La Gracia de los Reyes es una epopeya de tiempos cambiantes. Narra el ocaso de un imperio y el nacimiento de otro, surgido de sus cenizas, desde la perspectiva humana del hombre sencillo, el pueblo llano, al tiempo que la nobleza más elevada o los funcionarios corruptos, en una recreación imaginaria y fantástica del gran imperio chino antiguo de las dinastías; la tradición oriental, imbuida del más puro espíritu épico de las gestas occidental, algo nuevo y diferente al tiempo que cercano, que sorprenderá a más de uno por la forma en que se cuenta.

diente-de-leonPorque lo más llamativo de Ken Liu es el estilo que usa: conciso y breve, sencillo, sin extensiones o grandilocuencias innecesarias. Maestro del relato corto, donde tales características son necesa-rias, en esta su primera novela utiliza iguales términos, de forma que cada capítulo constituye casi un relato corto, autoconclusivo, de acción cerrada.  Una fórmula que tiene dos componentes contrarios: de un lado, hace que la novela, de más de 600 páginas, resulta ligera y su lectura no pesa; de otro, subyace la sensación de que el autor hace trampas (aunque sea con elegancia), que no existe planificación previa y todo se construye sobre la marcha, ya sean por los saltos en el tiempo (lógicos tal vez, en esta especie de epopeya de vivencias), o esos cambios de criterio, sensaciones y pensamientos que desarrollan los personajes (y en la novela hay muchos, demasiados quizás, planteados y resueltos cada uno de ellos en un mismo capítulo), lo que genera la sensación de que abundan las soluciones «deus ex machina». Supongo que se trata de algo que mejorará con el tiempo, fruto de la madurez y evolución natural del autor.  Pero hoy me ha parecido un defecto; el único que le encuentro.

La novela (que aunque trilogía, es autoconclusiva y se lee de forma independiente The Wall of Storma su continuación, ambientada años más tarde) supone un soplo de frescura y originalidad en el panorama fantástico actual, plagado de copias de estilos y entornos premiados, autores que repiten sin descanso ni compasión fórmulas previas, y otros que alargan en exceso (eternamente) su éxito.  Y el cambio se agradece, en la esperanza de que incluso vaya a mejor.

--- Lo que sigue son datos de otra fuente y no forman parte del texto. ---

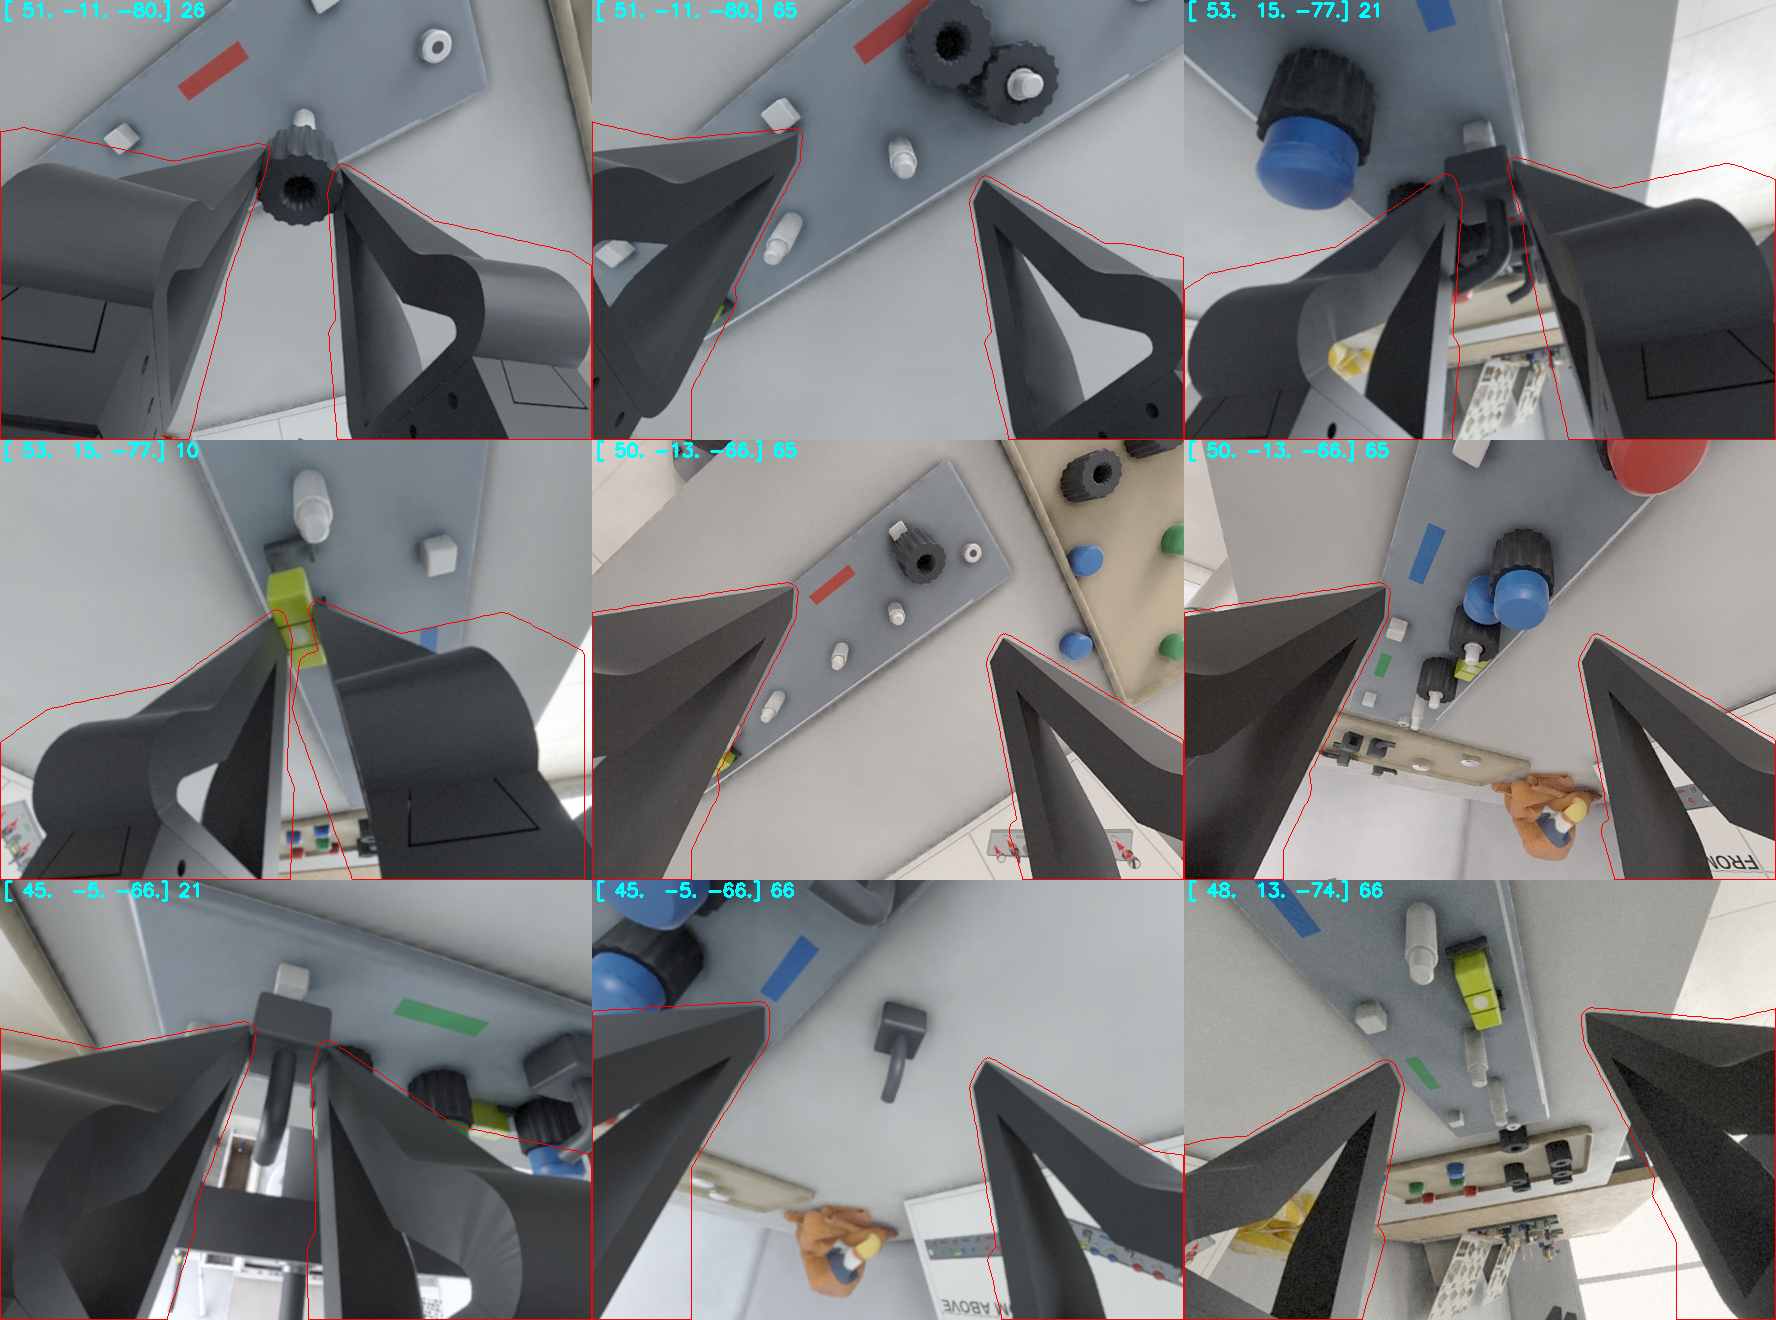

No tardaremos en comprobarlo: en la página del autor se anuncia para octubre la segunda parte de la trilogía, El Muro de las Tormentas (2), que incluso se encuentra en pre-venta en Amazon, y aparecerá en castellano en 2017.

Mientras tanto, mi recomendación es que os hagáis con esta primera parte y la disfrutéis. Quedaréis satisfechos.

NOTAS:

(1) – No he podido sustraerme a la comparación de ambos personajes con Conan, emblema por excelencia de la fantasía épica (me pasó durante la lectura, y he querido recordarlo ahora); y en parte con cualquiera de los héroes de gesta tradicionales, que aúnan características que ambos poseen: poderío físico que impresiona y nobleza de espíritu, al tiempo que truhán o bribón tabernario, pendenciero y vividor, no exento de un código de honor y valores propios elevados.


(2) Sinopsis de La Dinastía del Diente de León, volumen 2:

Kuni Garu, conocido ahora como Emperador Ragin, rige el archipiélago de Dara, esforzado en mantener el progreso al tiempo que su visión de mejorar las necesidades del pueblo. Pero una fuerza invasora inesperada procedente del imperio Lyucu, en el lejano oeste, alcanza las costas de Dara y genera el caos. El emperador no puede enfrentar en persona la amenaza, dirigida contra sí mismo y un imperio en construcción, por lo que se ve obligado a enviar a las únicas personas que gozan de su confianza, en la esperanza de que su inteligencia y astucia consigan librar a Dara de unos invasores invencibles: sus propios hijos, ya crecidos, listos para dejar su huella en la historia.